Doch nötig ists, daß man sie kennenlernt.
Je mehr wir solcher Quellen wissen,
Woraus Gefahr und Unheil fließen;
Um desto leichter wird das Übel selbst entfernt

Des Mannes teurer Zeitvertreib,
Sulpitia, ein junges schönes Weib,
Ging munter zum Besuch, krank aber kam sie wieder,
Und fiel halbtot aufs Ruhebette nieder.
Sie röchelt. Wie? Vergißt ihr Blut den Lauf?
Geschwind löst ihr die Schnürbrust auf!
Geschwind! Doch läßt sich dies erzwingen?
Sechs Hände waren zwar bereit;
Doch eine Frau aus ihrem Staat zu bringen,
Wieviel erfordert dies nicht Zeit!

Der arme Mann schwimmt ganz in Tränen;
Mit Recht bestürzt ihn diese Not.
Zu früh ists, nach der Gattin Tod
Im ersten Jahre sich zu sehnen.
Er schickt nach einem Arzt.

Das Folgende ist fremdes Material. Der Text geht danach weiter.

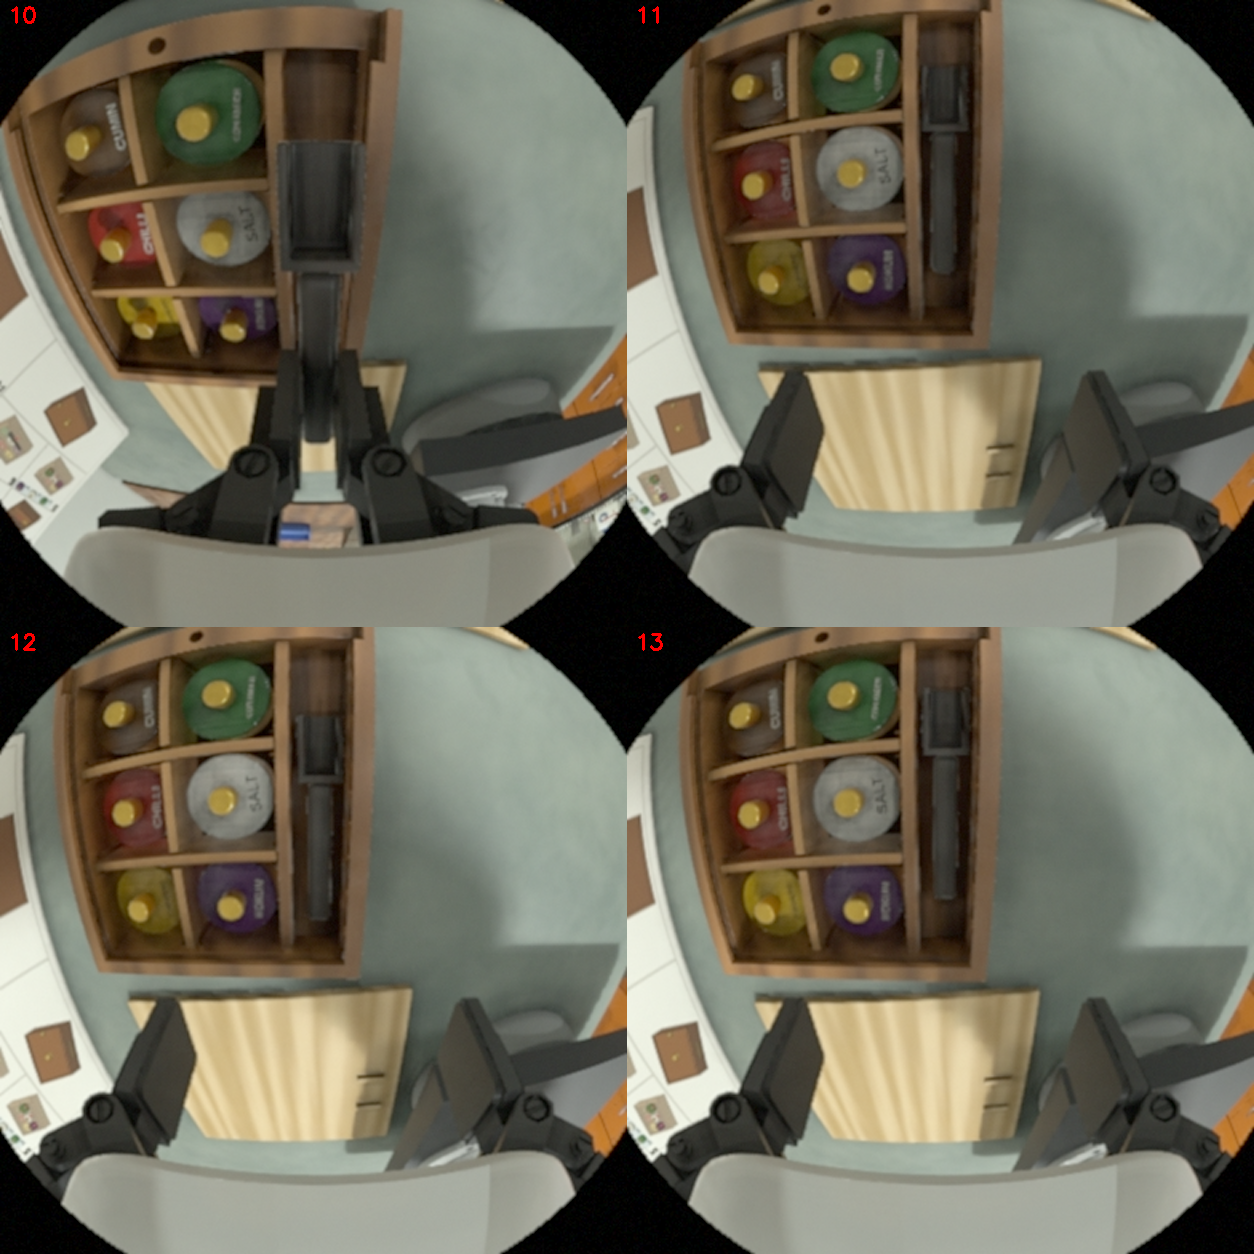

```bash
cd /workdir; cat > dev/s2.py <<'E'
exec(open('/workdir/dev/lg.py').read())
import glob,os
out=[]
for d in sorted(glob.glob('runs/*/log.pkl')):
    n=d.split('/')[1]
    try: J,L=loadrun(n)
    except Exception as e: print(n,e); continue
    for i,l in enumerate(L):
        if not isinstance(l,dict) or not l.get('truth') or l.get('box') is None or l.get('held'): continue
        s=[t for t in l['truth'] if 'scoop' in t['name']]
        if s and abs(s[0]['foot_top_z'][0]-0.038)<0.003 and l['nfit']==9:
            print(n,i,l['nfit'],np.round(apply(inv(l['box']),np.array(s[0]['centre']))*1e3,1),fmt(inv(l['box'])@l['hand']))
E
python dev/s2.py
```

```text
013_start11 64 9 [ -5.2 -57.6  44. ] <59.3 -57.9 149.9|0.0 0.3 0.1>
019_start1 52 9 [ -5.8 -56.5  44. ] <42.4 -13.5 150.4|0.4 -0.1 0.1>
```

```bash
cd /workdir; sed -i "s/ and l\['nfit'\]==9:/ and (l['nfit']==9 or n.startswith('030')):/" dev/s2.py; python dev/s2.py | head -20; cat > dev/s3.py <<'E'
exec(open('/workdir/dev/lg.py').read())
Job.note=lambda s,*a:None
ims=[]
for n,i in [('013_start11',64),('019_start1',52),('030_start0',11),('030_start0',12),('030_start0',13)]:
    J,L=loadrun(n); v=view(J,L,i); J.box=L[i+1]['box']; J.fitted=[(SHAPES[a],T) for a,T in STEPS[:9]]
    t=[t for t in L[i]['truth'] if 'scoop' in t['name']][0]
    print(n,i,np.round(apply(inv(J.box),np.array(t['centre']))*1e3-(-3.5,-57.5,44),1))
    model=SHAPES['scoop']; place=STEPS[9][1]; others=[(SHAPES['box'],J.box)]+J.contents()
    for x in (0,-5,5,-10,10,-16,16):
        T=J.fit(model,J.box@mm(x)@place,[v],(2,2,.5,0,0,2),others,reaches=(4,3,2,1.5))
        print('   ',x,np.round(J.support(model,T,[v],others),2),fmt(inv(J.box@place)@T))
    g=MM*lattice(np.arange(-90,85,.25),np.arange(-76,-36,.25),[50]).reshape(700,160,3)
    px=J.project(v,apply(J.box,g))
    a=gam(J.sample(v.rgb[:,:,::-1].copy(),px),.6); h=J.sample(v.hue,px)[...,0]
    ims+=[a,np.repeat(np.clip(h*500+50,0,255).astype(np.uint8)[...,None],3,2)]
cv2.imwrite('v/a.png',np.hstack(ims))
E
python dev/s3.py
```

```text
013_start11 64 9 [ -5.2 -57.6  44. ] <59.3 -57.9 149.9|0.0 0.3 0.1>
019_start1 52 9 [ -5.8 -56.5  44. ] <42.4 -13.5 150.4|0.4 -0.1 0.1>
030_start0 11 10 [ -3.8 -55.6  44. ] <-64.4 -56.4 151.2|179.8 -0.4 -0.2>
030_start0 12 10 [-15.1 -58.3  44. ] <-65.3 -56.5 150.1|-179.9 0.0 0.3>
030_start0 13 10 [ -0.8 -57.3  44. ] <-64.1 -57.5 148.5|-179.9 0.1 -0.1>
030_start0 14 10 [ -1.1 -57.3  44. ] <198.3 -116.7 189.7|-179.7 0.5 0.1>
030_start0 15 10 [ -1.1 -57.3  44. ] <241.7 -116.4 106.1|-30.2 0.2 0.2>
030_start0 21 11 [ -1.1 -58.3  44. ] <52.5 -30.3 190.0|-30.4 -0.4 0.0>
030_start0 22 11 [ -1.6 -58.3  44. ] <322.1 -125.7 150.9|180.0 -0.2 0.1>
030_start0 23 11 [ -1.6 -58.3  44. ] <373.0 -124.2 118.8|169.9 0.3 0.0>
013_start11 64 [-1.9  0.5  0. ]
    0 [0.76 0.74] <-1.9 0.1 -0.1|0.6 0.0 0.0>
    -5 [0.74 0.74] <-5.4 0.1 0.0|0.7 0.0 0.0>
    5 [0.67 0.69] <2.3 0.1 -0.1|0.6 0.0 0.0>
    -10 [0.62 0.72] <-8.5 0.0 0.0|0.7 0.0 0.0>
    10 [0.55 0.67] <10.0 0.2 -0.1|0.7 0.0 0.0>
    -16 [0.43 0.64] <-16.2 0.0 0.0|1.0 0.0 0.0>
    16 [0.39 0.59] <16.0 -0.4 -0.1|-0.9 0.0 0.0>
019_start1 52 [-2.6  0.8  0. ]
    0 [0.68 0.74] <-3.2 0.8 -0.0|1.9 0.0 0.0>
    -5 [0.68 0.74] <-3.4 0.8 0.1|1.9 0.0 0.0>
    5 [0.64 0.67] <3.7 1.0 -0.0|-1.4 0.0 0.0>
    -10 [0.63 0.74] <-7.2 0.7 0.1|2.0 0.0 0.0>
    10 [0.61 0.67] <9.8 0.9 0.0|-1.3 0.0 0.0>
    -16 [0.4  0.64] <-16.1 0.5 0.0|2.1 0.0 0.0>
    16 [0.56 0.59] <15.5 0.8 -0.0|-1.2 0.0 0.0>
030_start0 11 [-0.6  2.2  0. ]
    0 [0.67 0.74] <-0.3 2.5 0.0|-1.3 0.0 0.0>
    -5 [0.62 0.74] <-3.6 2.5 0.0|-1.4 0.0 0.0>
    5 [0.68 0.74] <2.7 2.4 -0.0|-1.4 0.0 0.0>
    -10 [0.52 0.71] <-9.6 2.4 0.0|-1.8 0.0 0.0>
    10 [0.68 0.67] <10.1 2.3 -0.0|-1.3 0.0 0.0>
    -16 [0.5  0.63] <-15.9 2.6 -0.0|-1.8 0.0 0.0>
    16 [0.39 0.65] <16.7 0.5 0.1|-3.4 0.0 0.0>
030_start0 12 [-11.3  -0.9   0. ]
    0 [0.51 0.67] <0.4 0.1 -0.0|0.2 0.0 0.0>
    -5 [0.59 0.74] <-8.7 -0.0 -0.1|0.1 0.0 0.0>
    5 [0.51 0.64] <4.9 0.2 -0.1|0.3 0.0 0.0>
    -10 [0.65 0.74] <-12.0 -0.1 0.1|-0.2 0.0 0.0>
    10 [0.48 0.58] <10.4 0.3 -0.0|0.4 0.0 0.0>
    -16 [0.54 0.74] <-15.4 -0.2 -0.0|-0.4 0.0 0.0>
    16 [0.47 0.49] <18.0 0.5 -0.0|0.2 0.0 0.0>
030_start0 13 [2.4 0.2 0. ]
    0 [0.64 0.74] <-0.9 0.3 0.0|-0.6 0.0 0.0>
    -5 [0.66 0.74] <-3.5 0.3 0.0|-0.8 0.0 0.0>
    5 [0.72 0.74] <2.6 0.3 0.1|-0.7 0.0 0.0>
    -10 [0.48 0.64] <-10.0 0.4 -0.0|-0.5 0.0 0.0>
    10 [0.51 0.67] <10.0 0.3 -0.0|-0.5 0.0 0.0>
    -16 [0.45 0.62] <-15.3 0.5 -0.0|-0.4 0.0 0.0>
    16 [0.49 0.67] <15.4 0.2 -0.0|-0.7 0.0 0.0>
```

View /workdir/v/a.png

Ein junger Äskulap
Erscheint sogleich in vollem Trab,
Und setzt sich vor das Krankenbette,
Vor dem er sich so eine Miene gab,
Als ob er für den Tod ein sichres Mittel hätte.
Er fragt den Puls, und da er ihn gefragt,
Schlägt er im Geiste nach, was sein Rezeptbuch sagt,
Und läßt, die Krankheit zu verdrängen,
Sich eilends Dint und Feder bringen.

Er schreibt. Der Diener läuft. Indessen ruft der Mann
Den so erfahrnen Arzt beiseite,
Und fragt, was doch der Zufall wohl bedeute?
Der Doktor sieht ihn lächelnd an:
»Sie fragen mich, was es bedeuten kann?
Das brauch ich Ihnen nicht zu sagen;
Sie wissen schon, es zeigt viel Gutes an,
Wenn sich die jungen Weiber klagen.«

Den Mann erfreut ein solcher Unterricht.
Die Nacht verstreicht, der Trank ist eingenommen;
Allein der teure Trank hilft nicht.
Drum muß der zweite Doktor kommen.

Er kömmt! Geduld! Nun werden wirs erfahren.
Was ists? Was fehlt der schönen Frau?
Der Doktor sieht es ganz genau,
Daß sich die Blattern offenbaren.

Sulpitia! Erst sollst du schwanger sein?
Nun sollst du gar die Blattern kriegen?
Ihr Ärzte schweigt, und gebt ihr gar nichts ein,
Denn einer muß sich doch betrügen.
Nein, überlaßt sie der Natur,
Und dem ihr so getreuen Bette;
Gesetzt, daß sie die schlimmste Krankheit hätte:
So ist sie nicht so schlimm, als eure Kur.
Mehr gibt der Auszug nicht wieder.